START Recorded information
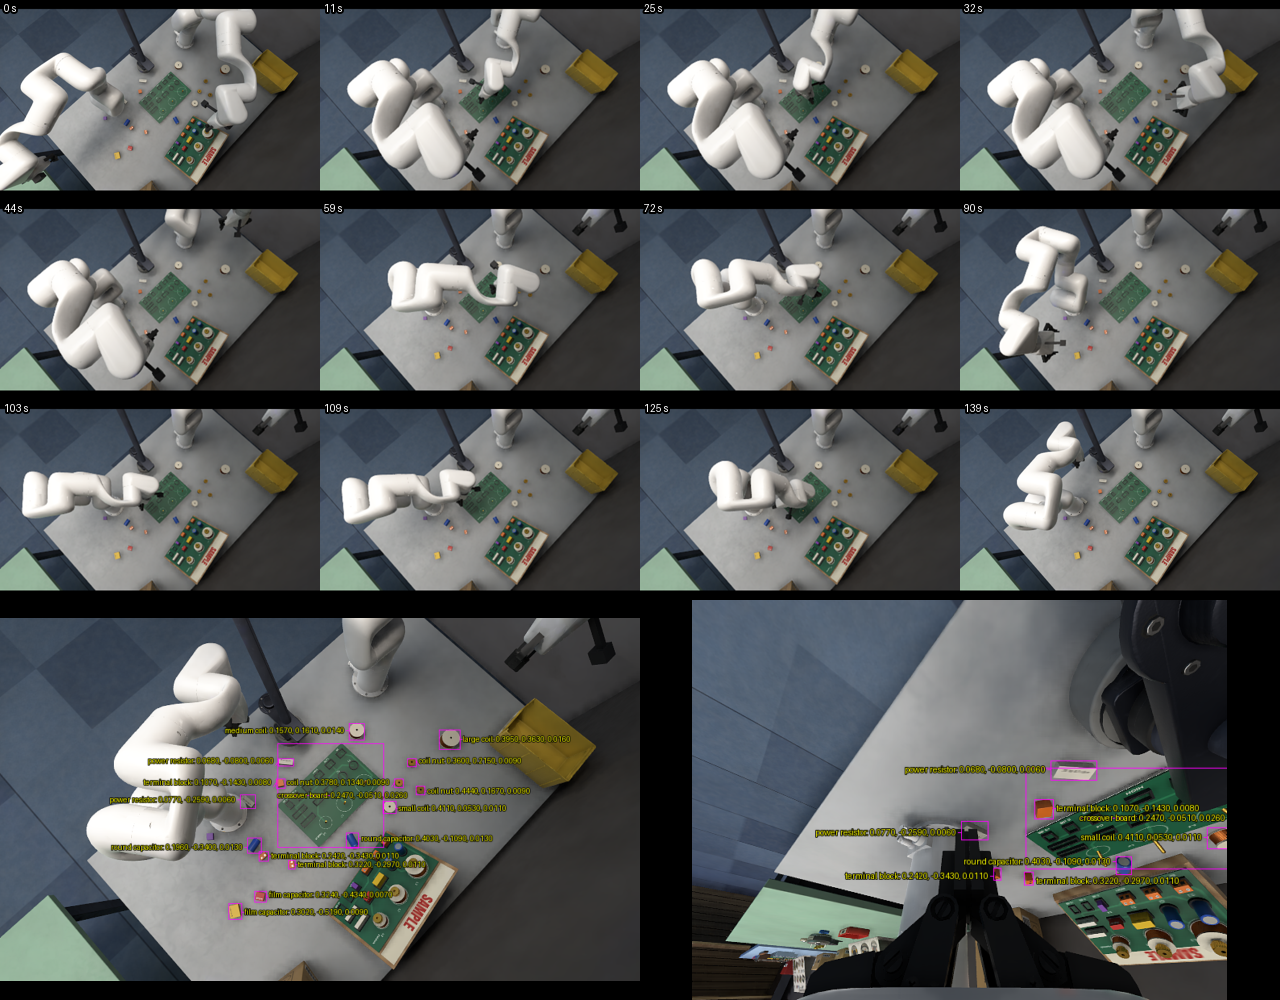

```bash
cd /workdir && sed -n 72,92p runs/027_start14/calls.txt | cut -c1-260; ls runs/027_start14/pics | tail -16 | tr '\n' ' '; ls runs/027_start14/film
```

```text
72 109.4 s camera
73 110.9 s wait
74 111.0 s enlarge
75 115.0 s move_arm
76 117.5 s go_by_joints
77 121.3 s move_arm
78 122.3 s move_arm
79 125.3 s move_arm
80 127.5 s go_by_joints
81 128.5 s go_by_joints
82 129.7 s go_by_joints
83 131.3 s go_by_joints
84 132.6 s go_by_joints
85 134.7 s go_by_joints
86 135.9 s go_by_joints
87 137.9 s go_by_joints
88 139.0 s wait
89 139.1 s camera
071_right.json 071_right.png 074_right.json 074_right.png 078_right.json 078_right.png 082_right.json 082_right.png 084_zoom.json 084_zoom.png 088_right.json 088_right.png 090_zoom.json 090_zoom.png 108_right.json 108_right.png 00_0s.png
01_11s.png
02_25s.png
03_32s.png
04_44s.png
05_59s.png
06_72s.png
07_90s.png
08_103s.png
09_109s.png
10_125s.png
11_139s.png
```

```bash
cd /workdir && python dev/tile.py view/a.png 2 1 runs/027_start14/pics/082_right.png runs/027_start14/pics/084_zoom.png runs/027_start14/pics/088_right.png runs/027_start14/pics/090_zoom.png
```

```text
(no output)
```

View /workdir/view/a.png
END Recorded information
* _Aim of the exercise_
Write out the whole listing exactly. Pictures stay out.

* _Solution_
```bash
cd /workdir && sed -n 72,92p runs/027_start14/calls.txt | cut -c1-260; ls runs/027_start14/pics | tail -16 | tr '\n' ' '; ls runs/027_start14/film
```

```text
72 109.4 s camera
73 110.9 s wait
74 111.0 s enlarge
75 115.0 s move_arm
76 117.5 s go_by_joints
77 121.3 s move_arm
78 122.3 s move_arm
79 125.3 s move_arm
80 127.5 s go_by_joints
81 128.5 s go_by_joints
82 129.7 s go_by_joints
83 131.3 s go_by_joints
84 132.6 s go_by_joints
85 134.7 s go_by_joints
86 135.9 s go_by_joints
87 137.9 s go_by_joints
88 139.0 s wait
89 139.1 s camera
071_right.json 071_right.png 074_right.json 074_right.png 078_right.json 078_right.png 082_right.json 082_right.png 084_zoom.json 084_zoom.png 088_right.json 088_right.png 090_zoom.json 090_zoom.png 108_right.json 108_right.png 00_0s.png
01_11s.png
02_25s.png
03_32s.png
04_44s.png
05_59s.png
06_72s.png
07_90s.png
08_103s.png
09_109s.png
10_125s.png
11_139s.png
```

```bash
cd /workdir && python dev/tile.py view/a.png 2 1 runs/027_start14/pics/082_right.png runs/027_start14/pics/084_zoom.png runs/027_start14/pics/088_right.png runs/027_start14/pics/090_zoom.png
```

```text
(no output)
```

View /workdir/view/a.png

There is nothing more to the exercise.